VITAMIN C: WHO NEEDS IT? ANSWER: EVERYONE!

Millennia ago, when they were living amid wild plants that provided abundant sources of vitamin C, our ancestors lost the ability to convert glucose (a kind of sugar from our diet) into vitamin C. We all must ingest vitamin C, which is an essential dietary element In fact if our diet provided no vitamin C we would all die of scurvy, as was the case with sailors on long voyages with no fresh food. Lack of oxygen can kill us in minutes. Lack of vitamin C can take several months during which time the symptoms include extreme weakness, spongy gums, bruising, and hemorrhages.

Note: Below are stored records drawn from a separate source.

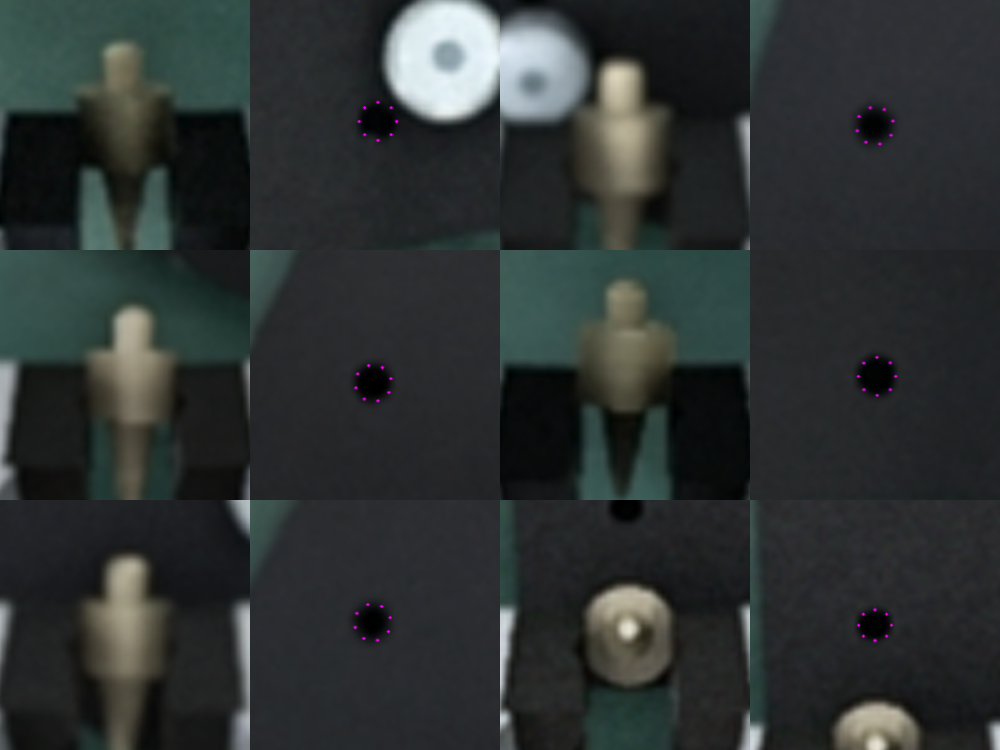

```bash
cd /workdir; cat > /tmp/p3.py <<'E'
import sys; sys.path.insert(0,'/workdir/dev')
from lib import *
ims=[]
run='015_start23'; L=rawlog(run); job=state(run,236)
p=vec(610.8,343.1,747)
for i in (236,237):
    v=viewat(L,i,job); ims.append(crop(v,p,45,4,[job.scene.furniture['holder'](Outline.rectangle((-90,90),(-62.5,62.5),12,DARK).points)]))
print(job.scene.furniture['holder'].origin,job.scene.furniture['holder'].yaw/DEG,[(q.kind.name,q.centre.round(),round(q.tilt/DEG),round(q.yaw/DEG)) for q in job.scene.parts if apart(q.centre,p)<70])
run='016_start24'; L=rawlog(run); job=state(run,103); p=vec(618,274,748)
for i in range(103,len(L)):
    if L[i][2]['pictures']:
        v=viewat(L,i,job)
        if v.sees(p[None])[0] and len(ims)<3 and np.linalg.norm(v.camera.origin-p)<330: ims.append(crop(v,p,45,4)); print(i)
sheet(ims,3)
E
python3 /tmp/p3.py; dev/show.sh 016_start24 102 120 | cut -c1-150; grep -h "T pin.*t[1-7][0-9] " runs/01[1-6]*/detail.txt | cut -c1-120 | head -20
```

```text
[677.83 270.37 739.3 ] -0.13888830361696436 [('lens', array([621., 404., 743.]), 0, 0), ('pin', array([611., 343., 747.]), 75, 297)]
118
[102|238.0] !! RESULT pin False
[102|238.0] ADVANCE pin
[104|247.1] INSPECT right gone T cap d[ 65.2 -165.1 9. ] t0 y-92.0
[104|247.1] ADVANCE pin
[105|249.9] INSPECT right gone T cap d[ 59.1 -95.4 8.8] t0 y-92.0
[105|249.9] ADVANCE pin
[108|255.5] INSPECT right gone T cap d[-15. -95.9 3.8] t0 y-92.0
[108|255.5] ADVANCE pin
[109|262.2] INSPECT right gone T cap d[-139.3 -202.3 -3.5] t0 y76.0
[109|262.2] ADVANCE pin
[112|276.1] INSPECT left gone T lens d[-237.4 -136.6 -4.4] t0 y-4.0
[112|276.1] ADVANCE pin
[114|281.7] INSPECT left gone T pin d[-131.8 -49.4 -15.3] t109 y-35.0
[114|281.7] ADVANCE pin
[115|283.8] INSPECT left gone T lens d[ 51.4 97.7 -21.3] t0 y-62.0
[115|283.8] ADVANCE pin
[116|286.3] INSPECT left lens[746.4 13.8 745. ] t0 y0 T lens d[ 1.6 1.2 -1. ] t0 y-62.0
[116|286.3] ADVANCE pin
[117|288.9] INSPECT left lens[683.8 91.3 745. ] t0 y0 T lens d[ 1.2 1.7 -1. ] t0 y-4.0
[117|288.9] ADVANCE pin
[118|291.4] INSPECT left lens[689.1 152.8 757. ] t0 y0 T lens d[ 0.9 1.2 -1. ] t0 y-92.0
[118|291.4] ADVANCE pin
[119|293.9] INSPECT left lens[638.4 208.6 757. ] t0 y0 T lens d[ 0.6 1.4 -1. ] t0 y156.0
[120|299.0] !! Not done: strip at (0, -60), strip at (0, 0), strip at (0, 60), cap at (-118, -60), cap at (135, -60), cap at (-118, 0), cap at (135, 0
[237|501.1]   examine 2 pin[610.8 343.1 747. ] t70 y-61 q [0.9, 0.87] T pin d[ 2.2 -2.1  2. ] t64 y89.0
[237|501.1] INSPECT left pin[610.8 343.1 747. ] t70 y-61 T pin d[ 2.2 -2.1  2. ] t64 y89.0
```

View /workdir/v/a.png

Almost all people can benefit from taking more supplementary vitamin C than the U.S. Recommended Dietary Allowance (RDA) of 60 milligrams. NOHA Honorary Member Emanuel Cheraskin, MD, DMD, has just published a book1 describing a large number of careful studies using vitamin C supplementation for different diseases and adverse human conditions. We shall describe a few of the studies.

[A group of researchers] provided one gram of ascorbic acid per day (this is roughly 12 glasses of orange juice) for 60 days to 20 clearly-diagnosed infertile, but otherwise healthy, men. A separate control (placebo-supplemented) group consisted of 20 men. At the end of these two months, none of the control group's wives reported pregnancies. However, in all of the vitamin C supplemented group, there was conception! . . . We now know that ascorbate can increase sperm volume, count, and motility. It also reduces the number of abnormal sperm and their stickiness. Finally, improved sperm quality follows.

In a study of 44 school-age identical twins, one of each pair was given 250 milligrams of vitamin C twice a day for five months and the other received an indistinguishable placebo. "In the seven pairs of the youngest group (6 to 11 years of age), in all but one instance, the treated twin grew from 0.64 to 2.54 centimeters more than did the placebo-administered subject. Simply put, this means that in less than one-half year, one twin grew as much as one inch taller."

In the section entitled "Making Healthy Kids Healthier," Dr. Cheraskin describes a study in Zagreb, Yugoslavia where 70 milligrams of ascorbic acid was given daily to 49 adolescent boys for two months. Their blood levels of vitamin C increased and "there was a bonus of improved oxygen utilization". No such changes occurred in the 42 children receiving a placebo. Thus, the capacity for physical performance was enhanced in these already healthy adolescents.

During allergic reactions, histamine is released. Antihistamine drugs are prescribed to alleviate the symptoms. Vitamin C is an effective natural antihistamine.

Vitamin C helps us withstand both extreme heat and extreme cold. Dr Cheraskin gives the following impressive example of heat adaptation. "Workers in America's southland may have it rough, but South African mines provide a far more dramatic working climate. Mine owners long ago learned to initiate all sorts of acclimatization procedures in step-by-step progression."


"50 to 200 grams [of vitamin C] per 24 hours can markedly reduce the tendency for secondary infections." Note that 60 grams is one thousand times the RDA.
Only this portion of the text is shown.